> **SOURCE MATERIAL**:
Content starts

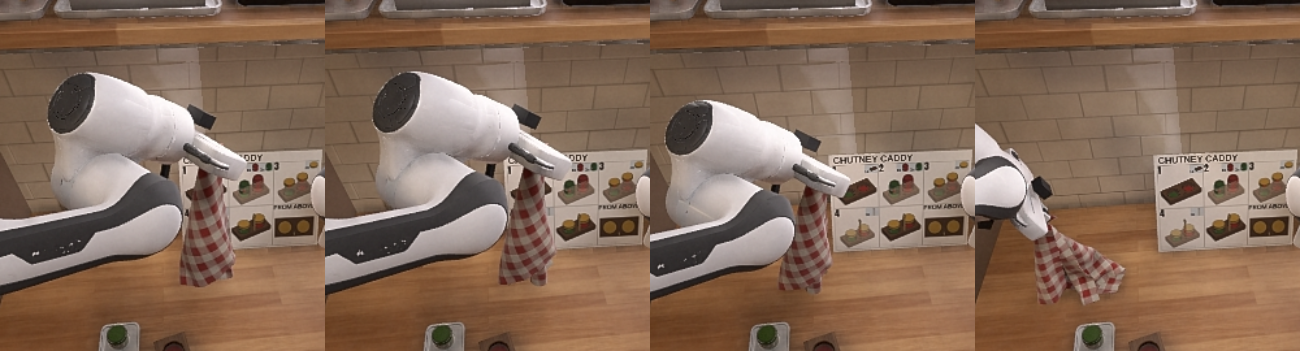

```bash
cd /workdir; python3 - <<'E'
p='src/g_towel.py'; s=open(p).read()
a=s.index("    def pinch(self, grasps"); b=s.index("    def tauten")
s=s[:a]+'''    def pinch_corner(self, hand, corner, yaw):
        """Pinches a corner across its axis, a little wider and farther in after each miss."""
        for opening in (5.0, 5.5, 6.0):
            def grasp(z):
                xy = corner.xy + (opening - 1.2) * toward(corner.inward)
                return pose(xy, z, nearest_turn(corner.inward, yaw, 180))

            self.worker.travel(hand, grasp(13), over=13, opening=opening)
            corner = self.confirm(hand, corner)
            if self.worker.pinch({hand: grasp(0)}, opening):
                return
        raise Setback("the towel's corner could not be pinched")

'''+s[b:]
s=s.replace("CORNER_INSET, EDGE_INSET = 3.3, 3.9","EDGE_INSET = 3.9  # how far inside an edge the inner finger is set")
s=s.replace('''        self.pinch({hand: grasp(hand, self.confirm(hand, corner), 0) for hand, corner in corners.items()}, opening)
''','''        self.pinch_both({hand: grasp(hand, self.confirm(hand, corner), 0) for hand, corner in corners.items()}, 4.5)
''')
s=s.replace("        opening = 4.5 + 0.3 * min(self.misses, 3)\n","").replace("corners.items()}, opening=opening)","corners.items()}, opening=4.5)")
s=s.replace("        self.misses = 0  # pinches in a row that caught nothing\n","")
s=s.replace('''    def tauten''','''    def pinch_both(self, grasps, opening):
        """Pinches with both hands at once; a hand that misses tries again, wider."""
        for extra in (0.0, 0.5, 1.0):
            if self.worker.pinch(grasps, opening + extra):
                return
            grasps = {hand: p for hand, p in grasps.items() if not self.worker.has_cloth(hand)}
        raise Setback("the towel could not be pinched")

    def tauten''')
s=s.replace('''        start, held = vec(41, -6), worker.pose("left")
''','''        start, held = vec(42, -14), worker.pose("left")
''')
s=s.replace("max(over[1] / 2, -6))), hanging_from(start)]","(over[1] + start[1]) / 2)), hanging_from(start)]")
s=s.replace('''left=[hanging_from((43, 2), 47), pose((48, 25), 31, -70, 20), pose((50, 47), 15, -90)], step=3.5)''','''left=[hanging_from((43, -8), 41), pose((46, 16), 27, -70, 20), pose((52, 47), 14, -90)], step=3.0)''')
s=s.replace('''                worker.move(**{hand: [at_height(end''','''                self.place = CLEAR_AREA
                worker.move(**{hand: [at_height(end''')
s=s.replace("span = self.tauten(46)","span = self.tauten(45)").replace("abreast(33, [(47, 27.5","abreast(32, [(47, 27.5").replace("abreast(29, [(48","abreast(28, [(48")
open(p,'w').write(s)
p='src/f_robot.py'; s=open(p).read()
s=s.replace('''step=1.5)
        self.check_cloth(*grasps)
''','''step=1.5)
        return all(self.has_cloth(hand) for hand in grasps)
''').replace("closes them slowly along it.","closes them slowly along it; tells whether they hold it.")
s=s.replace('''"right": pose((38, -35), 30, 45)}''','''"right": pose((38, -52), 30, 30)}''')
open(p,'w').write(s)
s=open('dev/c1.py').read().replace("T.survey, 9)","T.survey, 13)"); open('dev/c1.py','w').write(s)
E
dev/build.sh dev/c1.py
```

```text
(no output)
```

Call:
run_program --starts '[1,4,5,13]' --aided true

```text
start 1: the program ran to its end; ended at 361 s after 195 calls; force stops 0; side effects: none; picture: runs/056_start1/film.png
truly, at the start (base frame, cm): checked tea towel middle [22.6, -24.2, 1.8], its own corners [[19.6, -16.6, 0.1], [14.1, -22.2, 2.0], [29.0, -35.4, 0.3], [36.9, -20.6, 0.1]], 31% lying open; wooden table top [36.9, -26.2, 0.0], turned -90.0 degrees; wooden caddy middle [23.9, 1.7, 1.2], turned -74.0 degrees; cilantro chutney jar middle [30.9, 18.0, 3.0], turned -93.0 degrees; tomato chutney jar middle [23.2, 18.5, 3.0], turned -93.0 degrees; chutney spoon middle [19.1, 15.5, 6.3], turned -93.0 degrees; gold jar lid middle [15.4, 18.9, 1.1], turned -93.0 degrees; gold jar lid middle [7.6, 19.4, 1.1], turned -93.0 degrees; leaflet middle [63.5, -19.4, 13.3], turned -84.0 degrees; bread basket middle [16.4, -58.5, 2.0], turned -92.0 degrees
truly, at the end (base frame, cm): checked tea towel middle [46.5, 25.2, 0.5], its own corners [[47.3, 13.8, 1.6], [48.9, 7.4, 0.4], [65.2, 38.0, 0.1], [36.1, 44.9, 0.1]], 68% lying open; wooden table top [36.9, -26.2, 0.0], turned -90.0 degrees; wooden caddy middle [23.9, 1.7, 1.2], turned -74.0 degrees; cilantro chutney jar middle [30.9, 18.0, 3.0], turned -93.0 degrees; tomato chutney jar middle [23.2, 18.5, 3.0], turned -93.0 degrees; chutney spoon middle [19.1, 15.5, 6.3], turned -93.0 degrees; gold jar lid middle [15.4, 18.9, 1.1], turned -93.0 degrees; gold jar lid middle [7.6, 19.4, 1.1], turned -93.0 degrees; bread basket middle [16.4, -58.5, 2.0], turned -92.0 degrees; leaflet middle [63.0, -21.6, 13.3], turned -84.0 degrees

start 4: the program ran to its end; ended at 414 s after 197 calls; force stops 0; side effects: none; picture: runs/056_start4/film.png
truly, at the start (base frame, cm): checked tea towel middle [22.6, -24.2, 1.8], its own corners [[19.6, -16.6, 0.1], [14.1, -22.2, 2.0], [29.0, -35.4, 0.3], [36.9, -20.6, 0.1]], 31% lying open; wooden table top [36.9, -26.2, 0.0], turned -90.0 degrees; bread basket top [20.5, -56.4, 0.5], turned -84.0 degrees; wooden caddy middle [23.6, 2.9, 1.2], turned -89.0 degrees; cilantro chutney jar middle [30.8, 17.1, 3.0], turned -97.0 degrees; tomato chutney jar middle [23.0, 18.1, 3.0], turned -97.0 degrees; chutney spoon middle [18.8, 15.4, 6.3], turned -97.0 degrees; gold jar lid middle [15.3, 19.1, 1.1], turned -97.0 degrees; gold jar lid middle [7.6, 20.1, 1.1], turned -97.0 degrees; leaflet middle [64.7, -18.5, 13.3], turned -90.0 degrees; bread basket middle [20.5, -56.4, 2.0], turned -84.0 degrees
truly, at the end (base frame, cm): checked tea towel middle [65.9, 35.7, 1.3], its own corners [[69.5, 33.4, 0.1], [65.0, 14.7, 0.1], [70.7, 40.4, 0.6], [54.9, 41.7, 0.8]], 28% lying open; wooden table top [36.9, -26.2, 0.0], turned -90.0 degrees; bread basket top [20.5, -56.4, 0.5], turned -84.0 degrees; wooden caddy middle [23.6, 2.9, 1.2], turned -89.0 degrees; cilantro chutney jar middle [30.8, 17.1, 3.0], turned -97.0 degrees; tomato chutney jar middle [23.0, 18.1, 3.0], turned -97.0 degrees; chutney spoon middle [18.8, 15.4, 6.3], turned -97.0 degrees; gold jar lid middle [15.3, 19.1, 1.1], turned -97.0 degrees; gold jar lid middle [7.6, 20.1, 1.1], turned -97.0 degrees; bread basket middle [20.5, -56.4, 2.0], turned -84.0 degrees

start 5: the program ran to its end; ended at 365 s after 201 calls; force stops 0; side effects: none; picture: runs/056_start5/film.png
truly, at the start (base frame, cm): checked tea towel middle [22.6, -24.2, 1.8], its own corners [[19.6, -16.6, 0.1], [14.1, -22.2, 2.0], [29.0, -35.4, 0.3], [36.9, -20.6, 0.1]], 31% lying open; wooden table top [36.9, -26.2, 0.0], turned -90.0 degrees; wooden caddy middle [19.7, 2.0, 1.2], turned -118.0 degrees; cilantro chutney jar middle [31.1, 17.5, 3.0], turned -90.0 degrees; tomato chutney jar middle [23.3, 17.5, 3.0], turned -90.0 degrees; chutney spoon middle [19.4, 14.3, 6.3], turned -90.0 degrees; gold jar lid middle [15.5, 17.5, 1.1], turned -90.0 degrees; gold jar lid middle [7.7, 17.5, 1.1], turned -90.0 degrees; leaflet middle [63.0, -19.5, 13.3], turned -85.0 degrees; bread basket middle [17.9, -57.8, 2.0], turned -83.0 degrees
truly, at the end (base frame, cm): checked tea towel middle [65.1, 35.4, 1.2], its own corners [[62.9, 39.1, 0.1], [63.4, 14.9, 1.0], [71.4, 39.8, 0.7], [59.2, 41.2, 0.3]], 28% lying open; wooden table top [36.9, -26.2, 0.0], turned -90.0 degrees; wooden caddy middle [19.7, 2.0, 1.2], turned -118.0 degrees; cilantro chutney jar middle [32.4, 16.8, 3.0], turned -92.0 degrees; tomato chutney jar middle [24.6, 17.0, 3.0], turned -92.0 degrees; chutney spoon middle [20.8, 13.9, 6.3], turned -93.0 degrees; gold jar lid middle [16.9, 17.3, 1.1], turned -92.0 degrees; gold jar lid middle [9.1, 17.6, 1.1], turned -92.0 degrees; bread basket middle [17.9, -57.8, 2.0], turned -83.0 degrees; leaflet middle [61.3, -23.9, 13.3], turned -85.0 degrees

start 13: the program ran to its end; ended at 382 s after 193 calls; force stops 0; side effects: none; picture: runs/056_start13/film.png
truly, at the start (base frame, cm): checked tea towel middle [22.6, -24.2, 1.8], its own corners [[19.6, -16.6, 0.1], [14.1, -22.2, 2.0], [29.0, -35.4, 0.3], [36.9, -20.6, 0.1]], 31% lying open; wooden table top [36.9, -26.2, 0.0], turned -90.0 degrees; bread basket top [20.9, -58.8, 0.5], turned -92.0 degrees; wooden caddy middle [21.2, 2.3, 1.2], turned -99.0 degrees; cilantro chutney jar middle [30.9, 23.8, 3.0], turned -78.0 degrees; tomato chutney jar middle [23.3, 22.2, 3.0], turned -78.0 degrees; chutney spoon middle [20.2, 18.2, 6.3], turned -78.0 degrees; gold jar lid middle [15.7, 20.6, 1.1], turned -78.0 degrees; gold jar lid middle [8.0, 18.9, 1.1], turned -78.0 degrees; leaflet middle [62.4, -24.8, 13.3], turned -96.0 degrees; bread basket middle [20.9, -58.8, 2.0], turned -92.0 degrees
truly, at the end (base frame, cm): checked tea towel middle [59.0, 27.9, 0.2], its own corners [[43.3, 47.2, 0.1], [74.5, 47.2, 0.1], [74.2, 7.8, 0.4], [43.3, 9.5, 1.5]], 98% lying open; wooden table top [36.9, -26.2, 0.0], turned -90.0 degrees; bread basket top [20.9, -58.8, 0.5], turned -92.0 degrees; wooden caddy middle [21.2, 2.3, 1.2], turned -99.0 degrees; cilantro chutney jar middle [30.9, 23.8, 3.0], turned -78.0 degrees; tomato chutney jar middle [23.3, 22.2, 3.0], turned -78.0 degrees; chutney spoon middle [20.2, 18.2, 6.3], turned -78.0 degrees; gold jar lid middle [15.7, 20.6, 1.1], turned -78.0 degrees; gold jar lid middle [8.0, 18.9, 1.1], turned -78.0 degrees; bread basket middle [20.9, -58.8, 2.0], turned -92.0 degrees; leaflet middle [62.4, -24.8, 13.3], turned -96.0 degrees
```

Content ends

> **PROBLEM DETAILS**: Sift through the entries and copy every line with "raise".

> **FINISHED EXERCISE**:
        raise Setback("the towel's corner could not be pinched")
        raise Setback("the towel could not be pinched")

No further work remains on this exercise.